In Berlin bildeten am Sonntag 9.000 Menschen eine bunte, 6,5 Kilometer lange Menschenkette von Kreuzberg bis zum Roten Rathaus. Zahlreiche Prominente reihten sich ein, darunter Landesbischof Markus Dröge und Barbara John, die Vorstandsvorsitzende des Paritätischen Berlin. Der DGB-Vorsitzende Reiner Hoffmann sprach auf dem Oranienplatz: „Die große Mehrheit in Deutschland steht für Weltoffenheit und Menschlichkeit, nicht für dumpfen Rassismus. Wir haben es heute bewiesen, und werden es immer wieder beweisen – mit unserer täglichen Unterstützung für die Geflüchteten, ob Zuhause oder im Betrieb.“

„Wir sagen Nein zu Hass und Ausgrenzung!“

Uwe Hiksch, Mitglied des Bundesvorstands der NaturFreunde Deutschlands und Anmelder der Menschenkette in Berlin, begründet das Engagement der vielen Menschen: „Gemeinsam mit Zehntausenden sind wir NaturFreunde auf die Straße gegangen, um gegen Rassismus, Fremdenfeindlichkeit und Ausgrenzung zu demonstrieren. Wir nehmen nicht hin, dass Angriffe auf Menschen mit Migrationshintergrund zunehmen und andere Menschen wegen ihrer religiösen Überzeugung ausgegrenzt werden. Wir sagen Nein zu Hass und Ausgrenzung!“

Das Bündnis kritisiert, dass sich in Deutschland zwar Hunderttausende Menschen für die Aufnahme von Geflüchteten engagierten, diese gleichzeitig aber immer häufiger auf offener Straße beschimpft und angegriffen würden. Der zunehmende Rassismus in der Gesellschaft richtet sich zudem immer häufiger auch gegen Helfer, Menschen anderer Hautfarbe und Religionen, Lesben, Schwule und Transgender sowie Politiker, die sich für eine demokratischen und friedliche Gesellschaft und den Schutz von Minderheiten engagieren. Der gesellschaftliche Zusammenhalt und die demokratischen Grundwerte würden auf die Probe gestellt, Europa schotte sich immer weiter ab.
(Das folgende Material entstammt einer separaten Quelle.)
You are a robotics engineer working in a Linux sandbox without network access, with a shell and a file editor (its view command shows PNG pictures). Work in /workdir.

In einem großen Kreis durch die Innenstadt verknüpfte die Menschenkette in München mit 6.000 Teilnehmern trotz strömenden Regens die israelische Kultusgemeinde, das Forum für Islam, zwei Kirchen, das Flüchtlingszentrum Bellevue di Monaco und das schwule Kommunikationszentrum Sub.

Die geistigen Brandstifter verantwortlich machen

In Leipzig verband eine drei Kilometer lange Menschenkette lokale Moscheen, das Gewandhaus, Oper, Universität, Nikolaikirche, und das Synagogenmahnmal. Auch zahlreiche Motorradfahrer nahmen mit einem Motorradkorso auf Einladung des MC Kuhle Wampe teil. Tilmann Schwenke, Mitglied des Bundesvorstands der NaturFreunde Deutschlands und Redner in Leipzig, verurteilte die durch Rassisten zunehmende Gewalt in der Gesellschaft: „Häuser zündet man nicht an, weder mit Feuer noch mit Worten. Die geistigen Brandstifter sind auch dafür verantwortlich, dass Flüchtlingsheime angezündet und Politiker niedergestochen werden. Wir NaturFreunde rufen alle Menschen dazu auf, sich nicht nur während der Menschenketten dem Hass und dem Rassismus entgegen zu stellen. Unsere Werte sind Mitmenschlichkeit und Internationalismus.“

Aiman Mazyek, Vorsitzender des Zentralrates der Muslime in Deutschland, sprach am frühen Abend in Hamburg vor 7.000 Teilnehmern einer Menschenkette, die die Hauptkirche St. Petri mit der Al Nour Moschee und der jüdischen Gemeinde verband: "Im Grunde unseres Herzens sehnen wir Menschen uns nach Aussöhnung, Verständnis und Toleranz, und es widerstrebt uns, Hass, Rassismus und Gewalt auszuüben. Laßt uns in jeder Stadt, Juden, Christen, Muslime und Humanisten für den Wert eintreten, der unser Menschsein im tiefsten Inneren ausmacht: Frieden.“

Fast 10.000 Berliner #HandInHand gegen Rassismus #Menschenkette 19.6.2016 (antikriegTV) - Youtube.com

„Es ist höchste Zeit, sich aktiv gegen Rassismus und Nationalismus zu wenden"

Jannis Pfendtner, Mitglied der Bundesleitung der Naturfreundejugend Deutschlands und ebenfalls Redner in Hamburg, warb für den Kampf gegen Rassismus an unterschiedlichen Orten: „Es ist höchste Zeit, sich aktiv gegen Rassismus und Nationalismus zu wenden – in der Familie, der Arbeit, dem Stadtteil und gemeinsam auf der Straße.“

Bereits am Samstag hatte sich der ver.di-Vorsitzende Frank Bsirske vor 8 500 Menschen in Bochum dafür ausgesprochen, gemeinsam mit den Arbeitgebern die Voraussetzungen für ein Integrationsjahr für Flüchtlinge zu schaffen, wie es auch die IG Metall fordert. „Für den sozialen Frieden ist es elementar wichtig, dass diejenigen, die im Niedriglohnbereich arbeiten, nicht das Gefühl bekommen, dass Flüchtlinge ihre Arbeitsbedingungen weiter verschlechtern”, so Bsirske.

Neben den fünf Großstädten demonstrierten auch in sechzehn weiteren Städten - darunter Bonn, Karlsruhe, Münster und Osnabrück mehrere Tausend Menschen gegen Rassismus, für Menschenrechte und Vielfalt. In Offenbach zum Beispiel organisierte die dortige Ortsgruppe eine Menschenkette mit 400 Teilnehmern.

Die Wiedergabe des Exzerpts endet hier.